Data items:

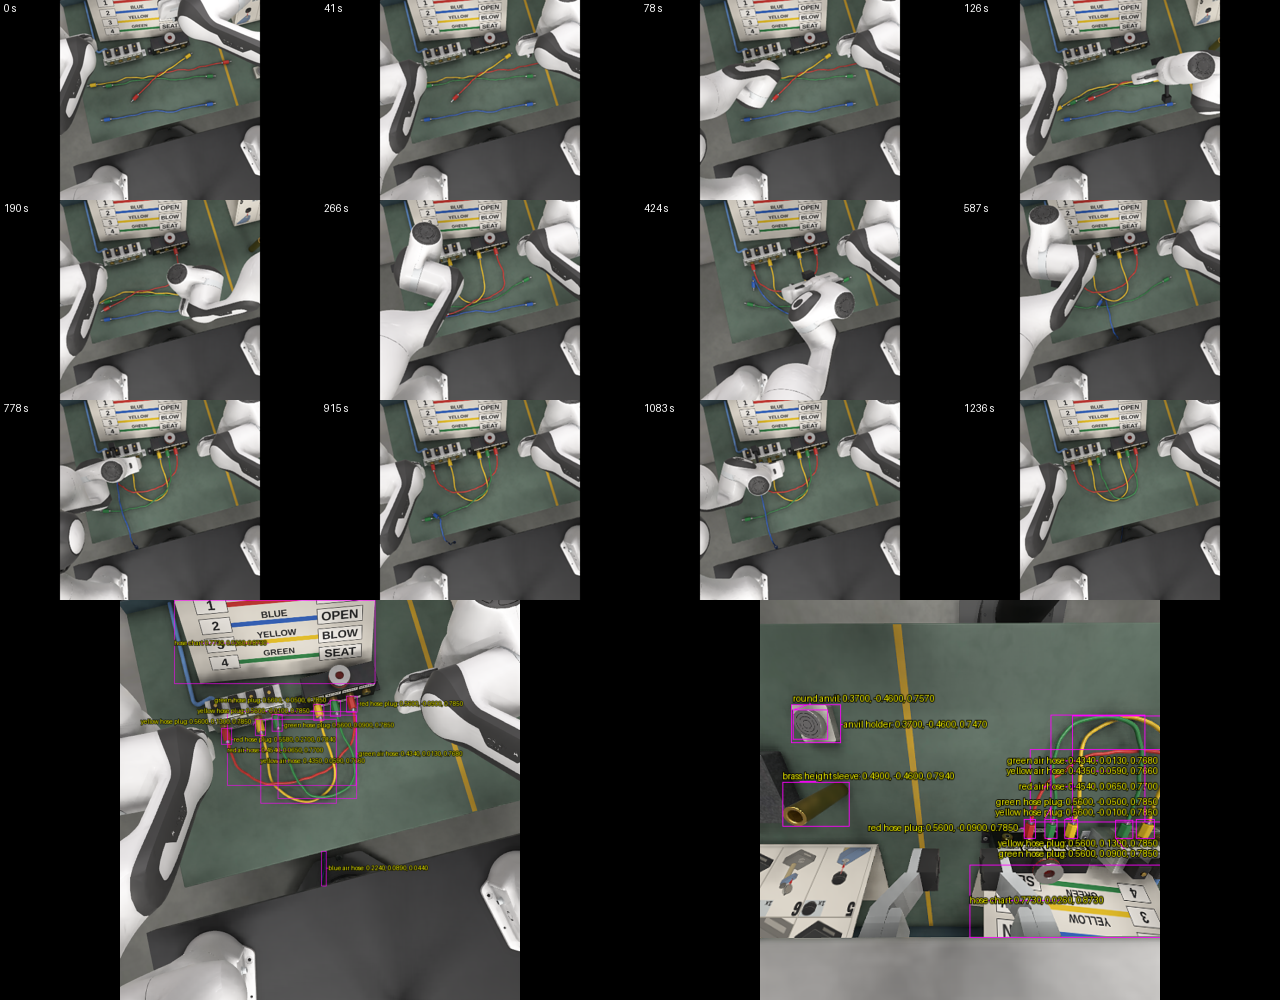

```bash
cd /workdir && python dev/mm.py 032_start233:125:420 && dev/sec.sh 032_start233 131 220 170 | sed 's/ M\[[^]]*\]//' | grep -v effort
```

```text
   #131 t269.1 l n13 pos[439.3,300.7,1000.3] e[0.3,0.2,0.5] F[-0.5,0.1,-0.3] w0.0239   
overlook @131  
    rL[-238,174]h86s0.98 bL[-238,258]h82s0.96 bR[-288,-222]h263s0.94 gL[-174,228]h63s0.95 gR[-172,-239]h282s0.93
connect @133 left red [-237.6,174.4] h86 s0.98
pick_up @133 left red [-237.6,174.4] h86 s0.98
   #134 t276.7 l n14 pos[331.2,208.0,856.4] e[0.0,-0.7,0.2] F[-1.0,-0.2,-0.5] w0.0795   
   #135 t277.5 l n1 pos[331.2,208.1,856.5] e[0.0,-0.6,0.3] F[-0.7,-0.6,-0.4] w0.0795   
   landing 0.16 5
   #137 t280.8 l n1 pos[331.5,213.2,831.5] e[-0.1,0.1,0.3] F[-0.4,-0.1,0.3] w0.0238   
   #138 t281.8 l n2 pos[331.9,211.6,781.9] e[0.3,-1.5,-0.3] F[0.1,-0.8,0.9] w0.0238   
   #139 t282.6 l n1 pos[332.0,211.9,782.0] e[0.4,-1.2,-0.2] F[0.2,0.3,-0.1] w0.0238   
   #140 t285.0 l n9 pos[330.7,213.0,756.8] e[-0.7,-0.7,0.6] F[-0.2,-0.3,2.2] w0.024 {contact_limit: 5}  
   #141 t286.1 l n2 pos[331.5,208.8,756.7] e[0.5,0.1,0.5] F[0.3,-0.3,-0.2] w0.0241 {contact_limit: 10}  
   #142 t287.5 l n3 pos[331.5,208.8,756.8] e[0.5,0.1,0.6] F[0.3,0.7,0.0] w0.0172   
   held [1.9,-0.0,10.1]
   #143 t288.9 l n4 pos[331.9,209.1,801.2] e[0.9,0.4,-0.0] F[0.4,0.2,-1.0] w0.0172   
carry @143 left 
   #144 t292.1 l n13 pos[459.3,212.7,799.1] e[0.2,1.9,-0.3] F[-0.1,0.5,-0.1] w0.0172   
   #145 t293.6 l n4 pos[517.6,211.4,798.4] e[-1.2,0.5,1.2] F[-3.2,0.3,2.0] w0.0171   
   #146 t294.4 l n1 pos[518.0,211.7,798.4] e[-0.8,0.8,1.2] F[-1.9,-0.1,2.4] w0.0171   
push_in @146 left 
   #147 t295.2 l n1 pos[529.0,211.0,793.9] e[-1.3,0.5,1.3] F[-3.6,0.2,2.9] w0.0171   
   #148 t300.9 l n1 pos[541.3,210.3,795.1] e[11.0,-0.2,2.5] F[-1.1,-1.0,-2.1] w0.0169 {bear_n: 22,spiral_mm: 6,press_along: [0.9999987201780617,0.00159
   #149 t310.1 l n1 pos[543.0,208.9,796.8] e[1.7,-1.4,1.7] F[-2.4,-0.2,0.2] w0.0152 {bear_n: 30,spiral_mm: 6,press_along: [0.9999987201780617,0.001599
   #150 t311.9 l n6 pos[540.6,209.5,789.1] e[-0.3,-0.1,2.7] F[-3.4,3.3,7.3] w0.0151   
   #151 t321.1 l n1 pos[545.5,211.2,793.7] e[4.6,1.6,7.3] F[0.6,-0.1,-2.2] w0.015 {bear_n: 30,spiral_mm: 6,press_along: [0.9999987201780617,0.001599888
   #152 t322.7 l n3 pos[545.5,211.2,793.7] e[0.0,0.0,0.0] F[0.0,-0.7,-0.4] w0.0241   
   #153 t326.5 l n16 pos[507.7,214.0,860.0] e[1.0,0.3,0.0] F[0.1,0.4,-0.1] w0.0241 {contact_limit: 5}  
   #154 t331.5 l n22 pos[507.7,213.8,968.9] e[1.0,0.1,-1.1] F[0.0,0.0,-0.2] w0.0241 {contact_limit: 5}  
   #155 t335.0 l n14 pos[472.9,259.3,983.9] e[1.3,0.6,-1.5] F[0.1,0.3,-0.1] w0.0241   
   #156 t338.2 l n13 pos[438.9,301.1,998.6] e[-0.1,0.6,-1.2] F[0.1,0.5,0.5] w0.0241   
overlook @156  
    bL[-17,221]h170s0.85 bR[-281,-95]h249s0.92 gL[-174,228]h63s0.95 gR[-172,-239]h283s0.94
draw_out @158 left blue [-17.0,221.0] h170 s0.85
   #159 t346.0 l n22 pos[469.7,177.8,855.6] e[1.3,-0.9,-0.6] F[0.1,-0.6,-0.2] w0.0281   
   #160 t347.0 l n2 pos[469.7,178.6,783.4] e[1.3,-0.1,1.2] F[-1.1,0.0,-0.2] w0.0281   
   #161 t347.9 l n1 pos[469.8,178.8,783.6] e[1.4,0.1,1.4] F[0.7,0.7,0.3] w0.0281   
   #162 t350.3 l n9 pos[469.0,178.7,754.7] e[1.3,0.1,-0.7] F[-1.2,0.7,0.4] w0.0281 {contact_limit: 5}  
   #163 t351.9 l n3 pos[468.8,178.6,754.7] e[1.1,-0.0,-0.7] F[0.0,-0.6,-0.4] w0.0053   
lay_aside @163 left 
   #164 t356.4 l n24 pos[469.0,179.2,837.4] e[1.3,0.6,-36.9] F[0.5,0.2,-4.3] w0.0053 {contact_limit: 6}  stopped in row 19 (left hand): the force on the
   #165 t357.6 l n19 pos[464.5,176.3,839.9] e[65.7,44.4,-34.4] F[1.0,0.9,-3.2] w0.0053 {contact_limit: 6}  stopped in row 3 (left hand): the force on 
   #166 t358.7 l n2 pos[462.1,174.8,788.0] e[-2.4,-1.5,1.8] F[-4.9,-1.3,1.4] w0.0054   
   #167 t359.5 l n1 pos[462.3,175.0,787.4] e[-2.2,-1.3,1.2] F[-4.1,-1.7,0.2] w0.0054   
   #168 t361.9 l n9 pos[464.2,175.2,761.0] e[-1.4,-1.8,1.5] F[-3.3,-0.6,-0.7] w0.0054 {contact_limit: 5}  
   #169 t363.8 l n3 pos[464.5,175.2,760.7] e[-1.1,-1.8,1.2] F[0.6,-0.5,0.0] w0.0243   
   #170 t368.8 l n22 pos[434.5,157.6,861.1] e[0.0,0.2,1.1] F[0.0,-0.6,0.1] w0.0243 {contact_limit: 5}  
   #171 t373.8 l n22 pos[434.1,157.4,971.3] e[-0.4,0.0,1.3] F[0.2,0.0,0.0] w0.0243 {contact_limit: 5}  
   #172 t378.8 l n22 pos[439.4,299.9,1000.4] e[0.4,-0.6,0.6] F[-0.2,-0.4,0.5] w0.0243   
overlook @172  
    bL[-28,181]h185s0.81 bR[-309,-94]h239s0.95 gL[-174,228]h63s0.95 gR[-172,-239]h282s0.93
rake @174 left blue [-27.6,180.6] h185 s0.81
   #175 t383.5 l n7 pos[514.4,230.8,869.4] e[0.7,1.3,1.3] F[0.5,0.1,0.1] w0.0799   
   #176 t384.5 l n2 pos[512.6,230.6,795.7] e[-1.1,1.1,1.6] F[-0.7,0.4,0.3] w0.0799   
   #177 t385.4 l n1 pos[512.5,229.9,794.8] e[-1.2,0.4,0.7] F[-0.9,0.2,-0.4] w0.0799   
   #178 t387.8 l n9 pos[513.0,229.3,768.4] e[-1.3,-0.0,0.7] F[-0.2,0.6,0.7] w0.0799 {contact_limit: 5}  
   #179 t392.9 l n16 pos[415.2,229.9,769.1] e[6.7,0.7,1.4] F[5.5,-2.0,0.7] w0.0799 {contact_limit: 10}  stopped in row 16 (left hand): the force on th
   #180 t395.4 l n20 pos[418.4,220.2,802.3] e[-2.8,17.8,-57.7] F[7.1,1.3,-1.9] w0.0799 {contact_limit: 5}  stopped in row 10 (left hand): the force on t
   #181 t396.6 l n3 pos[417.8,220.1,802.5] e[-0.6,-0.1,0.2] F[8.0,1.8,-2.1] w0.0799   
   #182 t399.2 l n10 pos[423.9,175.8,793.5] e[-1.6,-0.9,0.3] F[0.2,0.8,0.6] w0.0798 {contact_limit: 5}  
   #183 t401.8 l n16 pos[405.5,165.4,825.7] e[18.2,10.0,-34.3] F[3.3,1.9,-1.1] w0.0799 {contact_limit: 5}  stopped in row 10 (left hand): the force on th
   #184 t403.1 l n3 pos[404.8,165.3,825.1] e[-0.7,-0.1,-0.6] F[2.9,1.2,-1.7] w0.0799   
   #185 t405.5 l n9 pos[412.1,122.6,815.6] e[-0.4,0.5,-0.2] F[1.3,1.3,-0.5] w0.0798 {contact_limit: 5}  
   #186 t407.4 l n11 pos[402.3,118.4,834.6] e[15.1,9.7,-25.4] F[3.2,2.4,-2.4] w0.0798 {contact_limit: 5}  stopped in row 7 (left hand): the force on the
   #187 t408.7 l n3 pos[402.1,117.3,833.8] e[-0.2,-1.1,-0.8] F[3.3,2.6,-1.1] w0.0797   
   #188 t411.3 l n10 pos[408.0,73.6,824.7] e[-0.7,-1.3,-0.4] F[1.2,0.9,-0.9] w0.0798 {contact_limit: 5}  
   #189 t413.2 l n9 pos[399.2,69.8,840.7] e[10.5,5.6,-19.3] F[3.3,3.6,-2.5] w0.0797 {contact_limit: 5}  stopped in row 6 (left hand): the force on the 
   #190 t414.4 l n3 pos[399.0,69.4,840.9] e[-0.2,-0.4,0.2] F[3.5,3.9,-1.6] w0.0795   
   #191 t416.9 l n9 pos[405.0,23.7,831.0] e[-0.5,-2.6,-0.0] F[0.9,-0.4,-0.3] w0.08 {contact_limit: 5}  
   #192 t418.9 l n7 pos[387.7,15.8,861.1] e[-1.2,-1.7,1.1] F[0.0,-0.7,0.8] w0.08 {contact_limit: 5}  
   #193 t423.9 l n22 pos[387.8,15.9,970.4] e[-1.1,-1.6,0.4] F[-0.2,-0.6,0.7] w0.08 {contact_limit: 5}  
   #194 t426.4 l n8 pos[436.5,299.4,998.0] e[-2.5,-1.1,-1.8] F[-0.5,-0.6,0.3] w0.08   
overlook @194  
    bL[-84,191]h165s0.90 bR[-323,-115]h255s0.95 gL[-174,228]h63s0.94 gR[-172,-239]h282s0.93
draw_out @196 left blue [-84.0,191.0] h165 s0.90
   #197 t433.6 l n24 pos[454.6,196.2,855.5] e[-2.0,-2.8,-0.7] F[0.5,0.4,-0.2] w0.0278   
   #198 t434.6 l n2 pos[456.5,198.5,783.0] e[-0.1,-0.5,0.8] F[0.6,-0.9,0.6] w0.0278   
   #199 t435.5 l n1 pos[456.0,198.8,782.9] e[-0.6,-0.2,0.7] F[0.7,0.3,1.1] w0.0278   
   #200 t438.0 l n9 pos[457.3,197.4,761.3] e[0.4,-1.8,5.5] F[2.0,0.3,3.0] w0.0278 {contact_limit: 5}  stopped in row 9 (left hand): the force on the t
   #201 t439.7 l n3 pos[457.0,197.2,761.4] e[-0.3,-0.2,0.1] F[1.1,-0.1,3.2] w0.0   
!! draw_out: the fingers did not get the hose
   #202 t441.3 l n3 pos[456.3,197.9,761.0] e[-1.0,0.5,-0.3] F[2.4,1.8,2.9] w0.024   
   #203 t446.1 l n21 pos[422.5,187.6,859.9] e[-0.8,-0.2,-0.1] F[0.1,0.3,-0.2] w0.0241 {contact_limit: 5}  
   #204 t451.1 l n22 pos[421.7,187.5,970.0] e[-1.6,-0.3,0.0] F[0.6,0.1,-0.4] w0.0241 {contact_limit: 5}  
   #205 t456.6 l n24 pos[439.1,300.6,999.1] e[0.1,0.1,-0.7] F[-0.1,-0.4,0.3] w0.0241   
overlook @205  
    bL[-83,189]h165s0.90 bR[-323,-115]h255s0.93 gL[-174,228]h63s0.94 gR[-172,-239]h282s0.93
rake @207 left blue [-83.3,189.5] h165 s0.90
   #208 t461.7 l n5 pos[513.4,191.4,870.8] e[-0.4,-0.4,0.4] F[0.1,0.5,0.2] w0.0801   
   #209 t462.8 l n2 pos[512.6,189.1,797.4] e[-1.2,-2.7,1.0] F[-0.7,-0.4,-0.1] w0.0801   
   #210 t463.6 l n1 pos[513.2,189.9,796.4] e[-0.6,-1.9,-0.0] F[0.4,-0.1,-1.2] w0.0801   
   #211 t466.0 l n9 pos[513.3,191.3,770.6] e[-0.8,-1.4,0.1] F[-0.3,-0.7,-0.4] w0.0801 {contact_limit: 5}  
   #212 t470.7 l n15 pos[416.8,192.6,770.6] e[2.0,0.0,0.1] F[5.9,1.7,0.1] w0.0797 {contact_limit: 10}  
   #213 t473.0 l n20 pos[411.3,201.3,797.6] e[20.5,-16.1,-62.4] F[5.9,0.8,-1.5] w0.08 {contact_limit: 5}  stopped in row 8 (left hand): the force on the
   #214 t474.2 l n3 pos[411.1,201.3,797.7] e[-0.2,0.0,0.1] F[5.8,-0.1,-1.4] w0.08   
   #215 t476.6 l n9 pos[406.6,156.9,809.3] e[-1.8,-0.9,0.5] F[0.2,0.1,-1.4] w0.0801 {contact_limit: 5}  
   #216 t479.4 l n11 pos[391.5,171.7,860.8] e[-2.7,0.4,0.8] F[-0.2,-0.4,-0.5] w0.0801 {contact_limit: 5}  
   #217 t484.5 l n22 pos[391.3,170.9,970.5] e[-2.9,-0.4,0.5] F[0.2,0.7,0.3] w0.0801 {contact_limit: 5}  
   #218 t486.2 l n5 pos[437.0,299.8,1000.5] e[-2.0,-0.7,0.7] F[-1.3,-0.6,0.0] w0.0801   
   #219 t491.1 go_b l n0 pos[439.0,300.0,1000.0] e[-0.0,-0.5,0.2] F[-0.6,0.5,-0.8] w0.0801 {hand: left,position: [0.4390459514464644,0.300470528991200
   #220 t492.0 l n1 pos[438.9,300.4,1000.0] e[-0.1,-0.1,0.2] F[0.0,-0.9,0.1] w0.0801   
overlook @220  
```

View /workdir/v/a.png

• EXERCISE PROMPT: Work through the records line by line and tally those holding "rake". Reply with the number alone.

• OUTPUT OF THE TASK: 2